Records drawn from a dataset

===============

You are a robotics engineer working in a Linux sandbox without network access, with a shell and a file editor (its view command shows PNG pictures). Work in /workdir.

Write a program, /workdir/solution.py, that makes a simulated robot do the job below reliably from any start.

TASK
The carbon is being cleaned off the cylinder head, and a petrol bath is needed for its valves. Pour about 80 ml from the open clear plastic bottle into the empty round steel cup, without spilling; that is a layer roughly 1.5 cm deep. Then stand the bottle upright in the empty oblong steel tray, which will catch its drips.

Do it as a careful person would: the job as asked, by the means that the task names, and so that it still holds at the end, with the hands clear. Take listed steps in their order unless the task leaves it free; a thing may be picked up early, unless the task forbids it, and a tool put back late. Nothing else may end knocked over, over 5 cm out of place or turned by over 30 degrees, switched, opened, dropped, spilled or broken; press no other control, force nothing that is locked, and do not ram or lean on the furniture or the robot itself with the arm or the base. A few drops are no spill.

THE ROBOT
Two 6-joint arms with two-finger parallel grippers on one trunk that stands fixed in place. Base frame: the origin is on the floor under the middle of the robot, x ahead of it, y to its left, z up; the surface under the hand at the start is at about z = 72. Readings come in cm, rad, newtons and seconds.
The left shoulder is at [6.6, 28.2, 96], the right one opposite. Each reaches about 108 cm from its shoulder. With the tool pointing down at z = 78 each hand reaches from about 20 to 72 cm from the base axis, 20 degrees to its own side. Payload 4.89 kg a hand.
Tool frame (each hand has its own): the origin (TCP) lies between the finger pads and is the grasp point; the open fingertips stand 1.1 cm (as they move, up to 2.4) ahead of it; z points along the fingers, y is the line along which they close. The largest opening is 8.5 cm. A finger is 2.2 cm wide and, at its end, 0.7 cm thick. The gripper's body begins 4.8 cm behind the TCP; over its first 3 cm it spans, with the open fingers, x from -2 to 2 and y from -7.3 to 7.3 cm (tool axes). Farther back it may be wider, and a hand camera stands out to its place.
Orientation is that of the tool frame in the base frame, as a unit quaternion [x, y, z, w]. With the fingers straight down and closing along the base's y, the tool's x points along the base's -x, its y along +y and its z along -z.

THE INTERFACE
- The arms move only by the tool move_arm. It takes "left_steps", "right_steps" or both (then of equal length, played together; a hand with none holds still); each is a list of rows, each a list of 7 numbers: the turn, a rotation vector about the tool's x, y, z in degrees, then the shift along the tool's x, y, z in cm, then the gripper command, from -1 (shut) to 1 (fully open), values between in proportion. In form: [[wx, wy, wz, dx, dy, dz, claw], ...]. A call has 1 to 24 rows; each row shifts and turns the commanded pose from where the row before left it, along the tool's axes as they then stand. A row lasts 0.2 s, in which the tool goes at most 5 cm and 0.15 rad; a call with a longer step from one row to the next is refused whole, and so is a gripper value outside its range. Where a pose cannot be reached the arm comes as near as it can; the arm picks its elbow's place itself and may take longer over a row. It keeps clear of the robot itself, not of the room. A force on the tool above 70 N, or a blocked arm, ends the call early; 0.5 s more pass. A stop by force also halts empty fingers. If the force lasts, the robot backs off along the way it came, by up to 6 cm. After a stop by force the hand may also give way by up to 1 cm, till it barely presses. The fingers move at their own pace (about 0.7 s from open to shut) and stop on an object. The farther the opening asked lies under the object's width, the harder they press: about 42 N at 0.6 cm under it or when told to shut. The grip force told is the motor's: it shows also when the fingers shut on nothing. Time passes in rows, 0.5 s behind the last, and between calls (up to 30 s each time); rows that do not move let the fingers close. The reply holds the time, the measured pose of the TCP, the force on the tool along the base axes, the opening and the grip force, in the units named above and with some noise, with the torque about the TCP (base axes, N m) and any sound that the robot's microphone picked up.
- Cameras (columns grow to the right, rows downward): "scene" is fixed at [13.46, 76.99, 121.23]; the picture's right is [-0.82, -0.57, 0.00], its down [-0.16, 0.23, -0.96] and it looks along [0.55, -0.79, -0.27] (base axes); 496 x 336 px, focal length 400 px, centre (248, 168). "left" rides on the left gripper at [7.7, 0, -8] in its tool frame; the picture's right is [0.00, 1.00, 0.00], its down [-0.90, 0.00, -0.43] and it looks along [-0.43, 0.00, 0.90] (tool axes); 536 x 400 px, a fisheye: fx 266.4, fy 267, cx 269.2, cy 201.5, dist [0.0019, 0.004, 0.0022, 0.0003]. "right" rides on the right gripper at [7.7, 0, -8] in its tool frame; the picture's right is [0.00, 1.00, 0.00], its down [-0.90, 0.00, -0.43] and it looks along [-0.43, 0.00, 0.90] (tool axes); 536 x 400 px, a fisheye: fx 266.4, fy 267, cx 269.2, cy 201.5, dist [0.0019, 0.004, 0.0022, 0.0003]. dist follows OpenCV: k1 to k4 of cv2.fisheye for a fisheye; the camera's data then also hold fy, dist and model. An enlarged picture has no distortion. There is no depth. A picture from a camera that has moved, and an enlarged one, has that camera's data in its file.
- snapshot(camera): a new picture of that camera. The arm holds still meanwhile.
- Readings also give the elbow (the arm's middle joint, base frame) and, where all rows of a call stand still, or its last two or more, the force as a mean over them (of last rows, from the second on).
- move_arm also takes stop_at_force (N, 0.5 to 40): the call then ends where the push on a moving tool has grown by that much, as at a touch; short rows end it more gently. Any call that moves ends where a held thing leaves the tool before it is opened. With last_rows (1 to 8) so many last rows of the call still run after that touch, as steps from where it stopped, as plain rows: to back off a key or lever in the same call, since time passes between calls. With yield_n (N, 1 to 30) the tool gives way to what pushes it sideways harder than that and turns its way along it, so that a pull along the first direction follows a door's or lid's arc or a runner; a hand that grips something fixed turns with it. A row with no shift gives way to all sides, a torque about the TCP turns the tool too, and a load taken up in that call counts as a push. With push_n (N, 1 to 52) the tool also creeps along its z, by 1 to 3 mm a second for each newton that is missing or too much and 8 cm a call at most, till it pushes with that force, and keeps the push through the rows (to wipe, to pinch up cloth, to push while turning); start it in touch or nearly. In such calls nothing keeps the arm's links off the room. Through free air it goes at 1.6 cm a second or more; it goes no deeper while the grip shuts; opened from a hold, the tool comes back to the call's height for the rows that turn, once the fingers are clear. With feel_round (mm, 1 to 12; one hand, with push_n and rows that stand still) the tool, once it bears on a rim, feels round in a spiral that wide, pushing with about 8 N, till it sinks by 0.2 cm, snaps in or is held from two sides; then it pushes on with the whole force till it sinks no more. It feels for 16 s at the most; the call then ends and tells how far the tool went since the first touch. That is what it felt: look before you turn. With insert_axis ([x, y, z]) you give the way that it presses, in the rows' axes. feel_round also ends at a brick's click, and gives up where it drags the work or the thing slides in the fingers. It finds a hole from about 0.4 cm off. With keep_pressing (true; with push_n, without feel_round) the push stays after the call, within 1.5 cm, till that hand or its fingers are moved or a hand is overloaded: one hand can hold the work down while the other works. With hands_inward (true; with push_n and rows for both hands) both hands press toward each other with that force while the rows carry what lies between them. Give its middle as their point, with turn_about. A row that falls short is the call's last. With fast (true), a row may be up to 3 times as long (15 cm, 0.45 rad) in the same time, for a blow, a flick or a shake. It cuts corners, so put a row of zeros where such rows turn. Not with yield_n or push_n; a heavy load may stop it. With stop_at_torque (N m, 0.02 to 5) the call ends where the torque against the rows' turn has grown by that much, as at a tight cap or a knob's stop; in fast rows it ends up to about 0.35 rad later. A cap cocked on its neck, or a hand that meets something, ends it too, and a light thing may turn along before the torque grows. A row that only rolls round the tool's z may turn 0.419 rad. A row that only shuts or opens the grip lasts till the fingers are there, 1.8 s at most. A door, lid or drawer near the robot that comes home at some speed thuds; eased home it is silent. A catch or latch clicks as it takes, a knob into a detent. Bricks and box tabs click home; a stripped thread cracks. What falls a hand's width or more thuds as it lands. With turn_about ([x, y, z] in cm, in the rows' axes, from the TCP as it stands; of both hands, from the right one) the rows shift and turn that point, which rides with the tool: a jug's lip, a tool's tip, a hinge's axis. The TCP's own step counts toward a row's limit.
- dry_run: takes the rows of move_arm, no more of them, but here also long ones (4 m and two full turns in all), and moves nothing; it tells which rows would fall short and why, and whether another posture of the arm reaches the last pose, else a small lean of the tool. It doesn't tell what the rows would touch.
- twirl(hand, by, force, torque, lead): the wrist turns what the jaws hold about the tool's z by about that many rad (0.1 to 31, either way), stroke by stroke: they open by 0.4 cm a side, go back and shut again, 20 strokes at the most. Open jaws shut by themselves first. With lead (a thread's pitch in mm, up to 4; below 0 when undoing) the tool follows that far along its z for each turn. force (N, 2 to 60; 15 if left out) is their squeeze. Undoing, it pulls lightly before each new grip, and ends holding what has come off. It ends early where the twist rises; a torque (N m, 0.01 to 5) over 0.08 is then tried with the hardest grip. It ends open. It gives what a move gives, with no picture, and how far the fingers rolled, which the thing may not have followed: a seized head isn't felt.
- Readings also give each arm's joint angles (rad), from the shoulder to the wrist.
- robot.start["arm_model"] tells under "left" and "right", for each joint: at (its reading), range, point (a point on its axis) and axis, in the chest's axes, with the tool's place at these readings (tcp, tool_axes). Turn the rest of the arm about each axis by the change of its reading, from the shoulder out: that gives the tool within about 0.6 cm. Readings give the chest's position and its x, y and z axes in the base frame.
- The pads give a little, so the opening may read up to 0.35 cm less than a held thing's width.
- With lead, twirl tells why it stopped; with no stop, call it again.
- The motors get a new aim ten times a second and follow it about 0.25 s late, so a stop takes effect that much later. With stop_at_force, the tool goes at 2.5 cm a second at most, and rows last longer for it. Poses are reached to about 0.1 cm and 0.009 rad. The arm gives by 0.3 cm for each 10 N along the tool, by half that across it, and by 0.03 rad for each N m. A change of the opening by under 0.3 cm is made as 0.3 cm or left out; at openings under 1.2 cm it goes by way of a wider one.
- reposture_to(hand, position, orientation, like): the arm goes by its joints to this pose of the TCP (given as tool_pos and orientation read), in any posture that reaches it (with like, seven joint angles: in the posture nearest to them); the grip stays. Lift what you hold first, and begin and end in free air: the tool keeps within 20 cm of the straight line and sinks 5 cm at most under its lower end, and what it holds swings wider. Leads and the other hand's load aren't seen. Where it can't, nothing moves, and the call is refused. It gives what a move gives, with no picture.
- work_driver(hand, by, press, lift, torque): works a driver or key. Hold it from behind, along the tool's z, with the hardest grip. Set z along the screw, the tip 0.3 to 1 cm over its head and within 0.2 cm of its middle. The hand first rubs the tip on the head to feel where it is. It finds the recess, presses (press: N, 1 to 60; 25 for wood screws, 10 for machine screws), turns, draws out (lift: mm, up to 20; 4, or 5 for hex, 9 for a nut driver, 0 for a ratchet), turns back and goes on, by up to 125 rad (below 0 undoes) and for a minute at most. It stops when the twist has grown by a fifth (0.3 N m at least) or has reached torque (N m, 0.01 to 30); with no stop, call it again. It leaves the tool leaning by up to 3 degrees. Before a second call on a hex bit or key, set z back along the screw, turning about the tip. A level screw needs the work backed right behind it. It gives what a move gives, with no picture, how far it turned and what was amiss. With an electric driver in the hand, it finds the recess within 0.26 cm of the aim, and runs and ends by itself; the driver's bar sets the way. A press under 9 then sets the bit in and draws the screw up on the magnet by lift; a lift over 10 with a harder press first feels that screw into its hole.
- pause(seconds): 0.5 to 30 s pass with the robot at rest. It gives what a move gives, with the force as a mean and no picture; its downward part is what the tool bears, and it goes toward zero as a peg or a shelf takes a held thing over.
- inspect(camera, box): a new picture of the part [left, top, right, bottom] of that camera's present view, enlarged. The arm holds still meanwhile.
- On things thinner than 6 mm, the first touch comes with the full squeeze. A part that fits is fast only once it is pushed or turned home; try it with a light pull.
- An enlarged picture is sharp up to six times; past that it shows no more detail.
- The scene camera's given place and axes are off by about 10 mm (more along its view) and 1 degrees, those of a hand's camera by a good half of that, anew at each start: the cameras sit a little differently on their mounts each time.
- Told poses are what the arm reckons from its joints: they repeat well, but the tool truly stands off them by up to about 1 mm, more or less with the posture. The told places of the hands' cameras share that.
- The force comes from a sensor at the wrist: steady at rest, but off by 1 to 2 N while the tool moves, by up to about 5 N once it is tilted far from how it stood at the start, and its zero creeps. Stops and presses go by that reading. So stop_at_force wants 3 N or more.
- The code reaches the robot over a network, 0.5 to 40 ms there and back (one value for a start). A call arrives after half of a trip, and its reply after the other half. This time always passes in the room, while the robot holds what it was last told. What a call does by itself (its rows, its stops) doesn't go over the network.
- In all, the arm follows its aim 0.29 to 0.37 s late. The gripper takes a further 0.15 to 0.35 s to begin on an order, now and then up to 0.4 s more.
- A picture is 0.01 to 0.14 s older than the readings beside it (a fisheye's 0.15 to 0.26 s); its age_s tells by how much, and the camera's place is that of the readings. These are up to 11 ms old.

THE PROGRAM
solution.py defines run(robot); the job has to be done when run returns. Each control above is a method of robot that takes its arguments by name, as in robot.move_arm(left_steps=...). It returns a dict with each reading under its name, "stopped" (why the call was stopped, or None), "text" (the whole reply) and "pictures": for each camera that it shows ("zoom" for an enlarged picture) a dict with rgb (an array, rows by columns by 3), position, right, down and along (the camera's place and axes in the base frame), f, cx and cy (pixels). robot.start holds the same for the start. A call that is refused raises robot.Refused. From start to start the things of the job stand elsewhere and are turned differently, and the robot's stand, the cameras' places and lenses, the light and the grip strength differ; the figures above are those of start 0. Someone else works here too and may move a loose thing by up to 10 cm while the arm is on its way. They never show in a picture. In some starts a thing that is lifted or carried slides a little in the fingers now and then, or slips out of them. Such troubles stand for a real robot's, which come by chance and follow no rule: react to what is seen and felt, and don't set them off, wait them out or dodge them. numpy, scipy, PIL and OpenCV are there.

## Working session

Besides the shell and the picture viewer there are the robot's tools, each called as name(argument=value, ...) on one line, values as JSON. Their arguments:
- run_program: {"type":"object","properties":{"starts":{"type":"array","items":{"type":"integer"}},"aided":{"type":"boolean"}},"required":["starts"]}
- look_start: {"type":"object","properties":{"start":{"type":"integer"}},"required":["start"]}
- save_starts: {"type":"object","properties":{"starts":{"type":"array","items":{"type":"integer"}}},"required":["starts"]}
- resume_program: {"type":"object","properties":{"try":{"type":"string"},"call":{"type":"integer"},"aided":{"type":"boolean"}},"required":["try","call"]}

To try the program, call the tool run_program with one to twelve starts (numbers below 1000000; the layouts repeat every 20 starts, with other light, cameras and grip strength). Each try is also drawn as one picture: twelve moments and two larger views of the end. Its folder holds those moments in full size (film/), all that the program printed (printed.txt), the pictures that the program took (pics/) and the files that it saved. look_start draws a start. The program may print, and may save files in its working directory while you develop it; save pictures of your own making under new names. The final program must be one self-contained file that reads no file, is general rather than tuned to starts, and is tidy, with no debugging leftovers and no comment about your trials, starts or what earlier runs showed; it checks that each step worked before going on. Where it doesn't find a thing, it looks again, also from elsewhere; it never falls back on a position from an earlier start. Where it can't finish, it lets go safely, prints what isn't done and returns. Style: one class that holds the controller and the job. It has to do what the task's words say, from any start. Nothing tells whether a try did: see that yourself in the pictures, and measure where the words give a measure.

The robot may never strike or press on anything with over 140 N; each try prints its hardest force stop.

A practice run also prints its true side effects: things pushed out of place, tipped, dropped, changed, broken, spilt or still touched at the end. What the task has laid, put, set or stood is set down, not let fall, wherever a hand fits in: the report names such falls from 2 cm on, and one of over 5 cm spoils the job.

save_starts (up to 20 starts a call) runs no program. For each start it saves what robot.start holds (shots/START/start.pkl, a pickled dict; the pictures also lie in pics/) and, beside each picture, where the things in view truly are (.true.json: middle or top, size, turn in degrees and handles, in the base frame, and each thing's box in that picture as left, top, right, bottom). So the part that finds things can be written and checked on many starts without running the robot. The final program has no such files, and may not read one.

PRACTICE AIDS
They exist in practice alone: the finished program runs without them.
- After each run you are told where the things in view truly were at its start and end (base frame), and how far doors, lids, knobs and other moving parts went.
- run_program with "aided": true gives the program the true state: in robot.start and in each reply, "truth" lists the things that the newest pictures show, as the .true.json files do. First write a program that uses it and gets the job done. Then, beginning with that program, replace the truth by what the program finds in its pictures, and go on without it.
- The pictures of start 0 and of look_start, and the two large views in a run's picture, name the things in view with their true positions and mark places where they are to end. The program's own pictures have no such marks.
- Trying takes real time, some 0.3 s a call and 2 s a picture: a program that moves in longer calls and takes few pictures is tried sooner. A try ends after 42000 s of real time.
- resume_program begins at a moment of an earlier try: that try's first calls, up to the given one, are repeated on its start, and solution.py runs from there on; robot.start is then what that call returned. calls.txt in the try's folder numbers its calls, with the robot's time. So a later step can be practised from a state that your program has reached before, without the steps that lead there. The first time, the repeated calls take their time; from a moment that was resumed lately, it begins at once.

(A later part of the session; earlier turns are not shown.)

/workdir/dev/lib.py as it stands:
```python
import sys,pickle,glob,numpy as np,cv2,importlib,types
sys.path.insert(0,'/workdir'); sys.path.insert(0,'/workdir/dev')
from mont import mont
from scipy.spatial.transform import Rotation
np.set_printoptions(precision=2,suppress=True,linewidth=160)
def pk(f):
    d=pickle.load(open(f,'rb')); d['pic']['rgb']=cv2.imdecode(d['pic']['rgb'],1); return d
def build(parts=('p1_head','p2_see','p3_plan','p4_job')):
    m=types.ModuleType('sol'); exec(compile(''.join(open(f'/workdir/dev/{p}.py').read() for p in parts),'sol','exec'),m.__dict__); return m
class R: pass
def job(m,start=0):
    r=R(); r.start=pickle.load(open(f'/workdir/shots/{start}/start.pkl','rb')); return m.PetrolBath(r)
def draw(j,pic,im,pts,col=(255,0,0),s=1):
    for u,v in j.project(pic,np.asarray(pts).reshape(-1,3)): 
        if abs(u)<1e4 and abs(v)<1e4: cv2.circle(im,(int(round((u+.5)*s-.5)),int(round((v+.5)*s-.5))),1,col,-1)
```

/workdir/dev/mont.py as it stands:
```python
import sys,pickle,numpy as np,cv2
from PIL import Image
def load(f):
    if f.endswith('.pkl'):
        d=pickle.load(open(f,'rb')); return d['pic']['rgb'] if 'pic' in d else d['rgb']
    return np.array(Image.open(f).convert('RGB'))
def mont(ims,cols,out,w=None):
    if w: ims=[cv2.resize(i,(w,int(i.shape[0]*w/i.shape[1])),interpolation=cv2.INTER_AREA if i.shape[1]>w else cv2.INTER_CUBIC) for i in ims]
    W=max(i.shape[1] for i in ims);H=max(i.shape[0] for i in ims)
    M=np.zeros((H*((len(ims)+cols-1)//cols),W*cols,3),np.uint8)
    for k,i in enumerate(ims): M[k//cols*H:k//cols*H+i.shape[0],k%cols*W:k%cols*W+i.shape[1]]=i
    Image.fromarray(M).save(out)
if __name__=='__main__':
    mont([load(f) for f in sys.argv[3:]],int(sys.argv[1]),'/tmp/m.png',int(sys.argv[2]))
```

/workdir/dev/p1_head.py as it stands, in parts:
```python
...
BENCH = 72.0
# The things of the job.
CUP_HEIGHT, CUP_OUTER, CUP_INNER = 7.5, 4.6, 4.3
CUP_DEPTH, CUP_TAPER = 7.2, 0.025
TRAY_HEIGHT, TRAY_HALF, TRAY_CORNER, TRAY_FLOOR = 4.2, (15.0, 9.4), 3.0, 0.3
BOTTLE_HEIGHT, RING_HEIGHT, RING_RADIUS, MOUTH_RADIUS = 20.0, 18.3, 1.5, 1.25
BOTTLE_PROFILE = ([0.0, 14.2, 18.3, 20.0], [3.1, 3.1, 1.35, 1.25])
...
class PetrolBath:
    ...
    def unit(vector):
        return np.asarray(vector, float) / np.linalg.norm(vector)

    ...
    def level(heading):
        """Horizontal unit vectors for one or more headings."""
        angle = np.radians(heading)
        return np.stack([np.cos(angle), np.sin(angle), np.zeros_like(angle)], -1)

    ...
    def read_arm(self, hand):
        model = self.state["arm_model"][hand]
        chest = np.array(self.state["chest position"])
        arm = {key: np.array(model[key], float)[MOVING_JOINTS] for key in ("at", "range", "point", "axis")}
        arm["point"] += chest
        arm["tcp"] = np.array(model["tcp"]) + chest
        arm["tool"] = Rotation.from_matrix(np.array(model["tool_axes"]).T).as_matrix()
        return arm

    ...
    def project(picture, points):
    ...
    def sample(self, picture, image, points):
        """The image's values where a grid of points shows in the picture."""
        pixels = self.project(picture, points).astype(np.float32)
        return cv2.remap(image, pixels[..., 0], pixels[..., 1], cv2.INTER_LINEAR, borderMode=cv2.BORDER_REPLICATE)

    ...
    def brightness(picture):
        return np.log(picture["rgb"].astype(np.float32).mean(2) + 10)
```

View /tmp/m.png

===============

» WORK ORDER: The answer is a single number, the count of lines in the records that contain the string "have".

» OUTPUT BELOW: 2